In his advice to the elders and youths of Iseyin community, Peller said the time had come for the people to realise that public facilities were meant to be protected and maintained by the people, adding that burning the police station to spite the police was an indirect attack on facilities owned by the community.

On the outcome of the #EndSARS protest, Peller hinted that demand for police reform could not have been achieved immediately as insisted upon by the protesters, as he said it would involve a lot of processes that contained budgeting and appropriation.

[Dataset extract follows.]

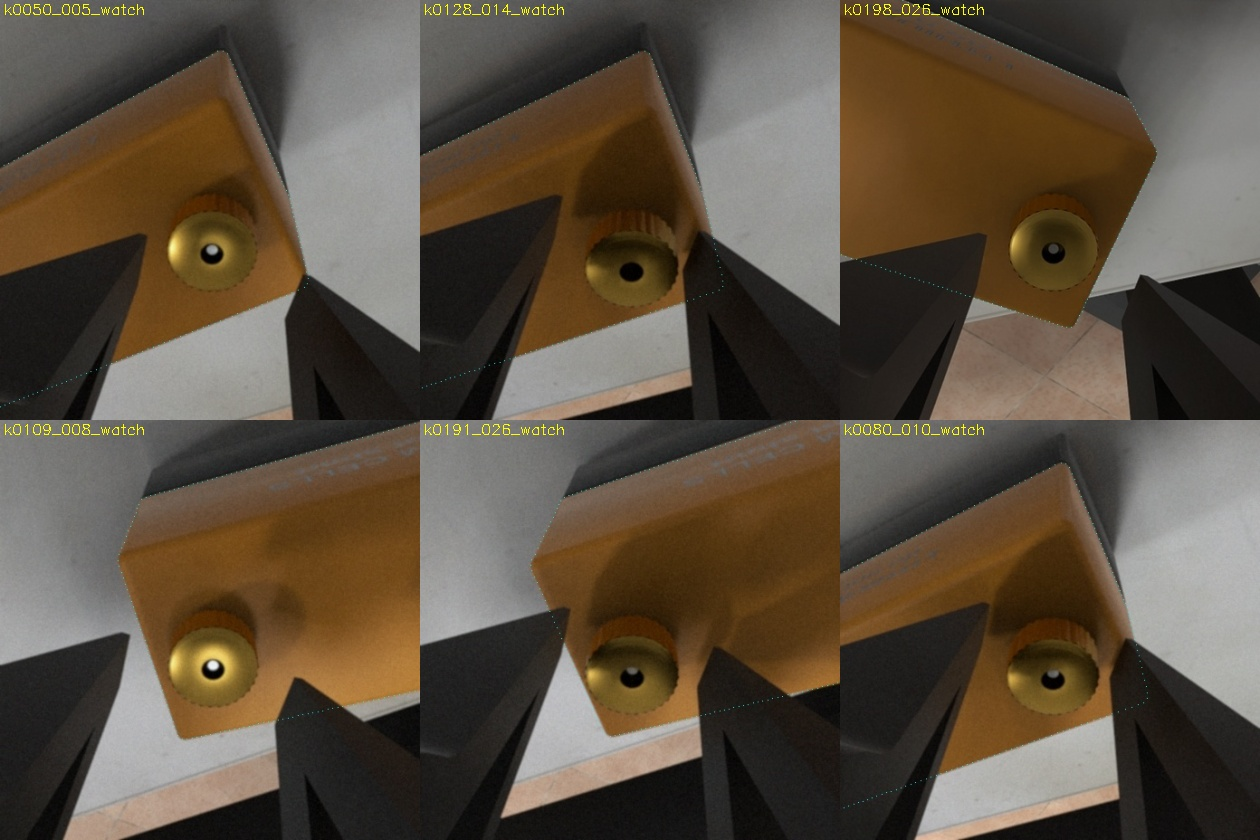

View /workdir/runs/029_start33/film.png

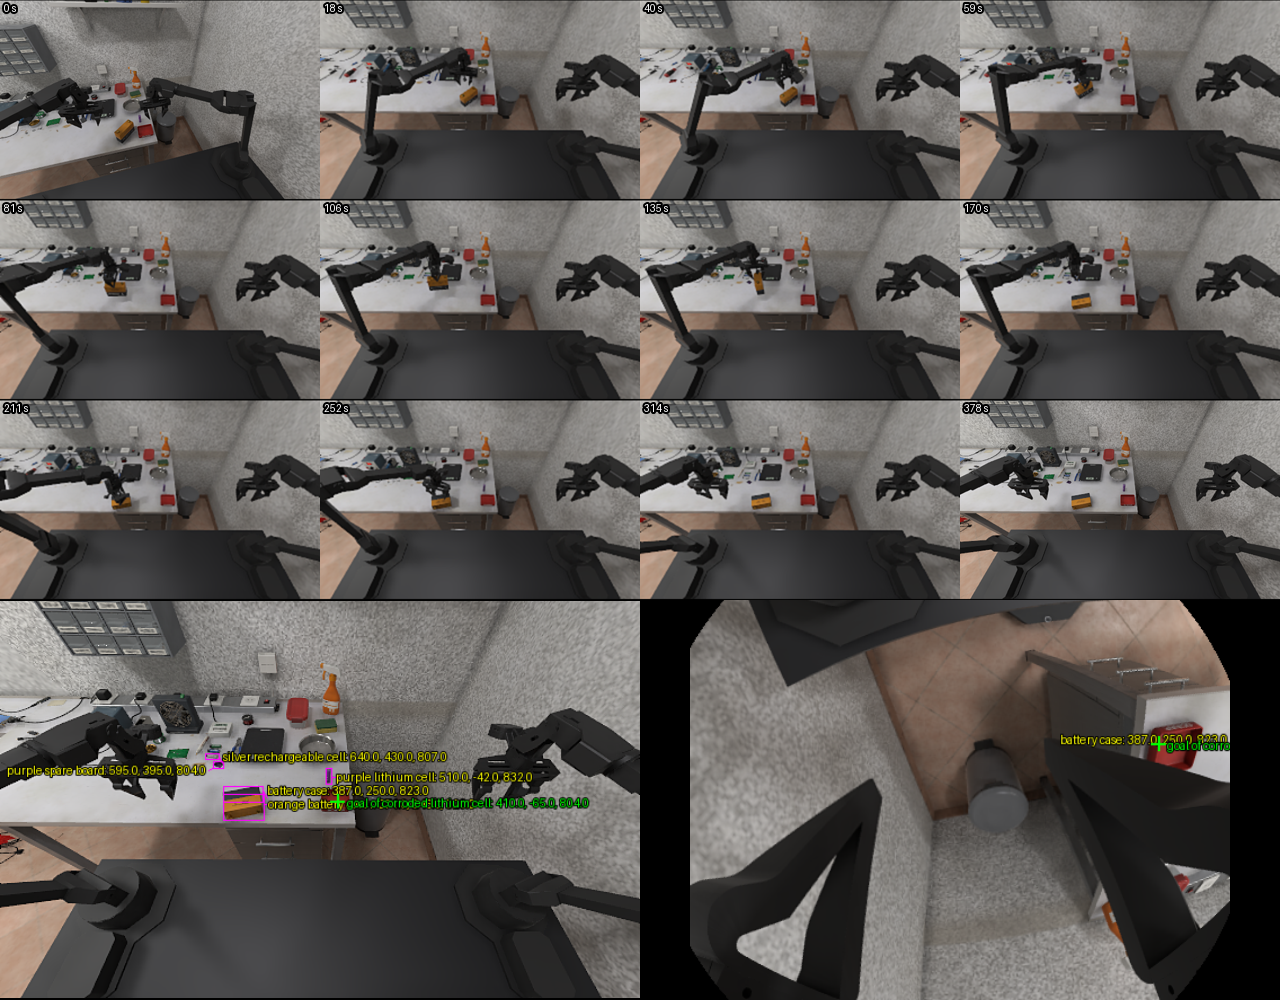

The legislator representing Iseyin and Itesiwaju State constituency at Oyo State House of Assembly, Dele Adeola said the solution to youths’ restlessness and criminality was hinged on quality education and skill acquisition at the rural communities.

He maintained that establishment of a faculty of the Ladoke Akintola University of Technology, LAUTECH, would go a long way to change the orientation of many youths that believed in surviving through commercial motorcycle riding or young ladies going to Lagos to do menial jobs.

The National President, Iseyin Development Union, I.D.U, Alhaji Bayo Raji said efforts were going on to get the police authority to return to their post in the community.

Raji said most of the facilities of the security agencies in the community that were destroyed by hoodlums had been restored while a section of the burnt police station had been rebuilt.

The guest lecturer of the day, Professor Ayobami Ojebode of the Communication and Language Department, University of Ibadan, said in his lecture titled “Aftermath of Vandalization: Language As A Weapon of Peace and Restoration” that every society in the world that could be said to be peaceful and economically developed would take language of peace as sacrosanct.

Ojebode added that linguistic violence preceded physical violence in any warring society and urged Nigerians and especially the people of Iseyin that with the current situation in the country, every gathering of people should take the discussion of peace as important.

The event was attended by various stakeholders as represented by the members of the traditional council, security agencies, market women, religious bodies, artisan groups and students’ representatives.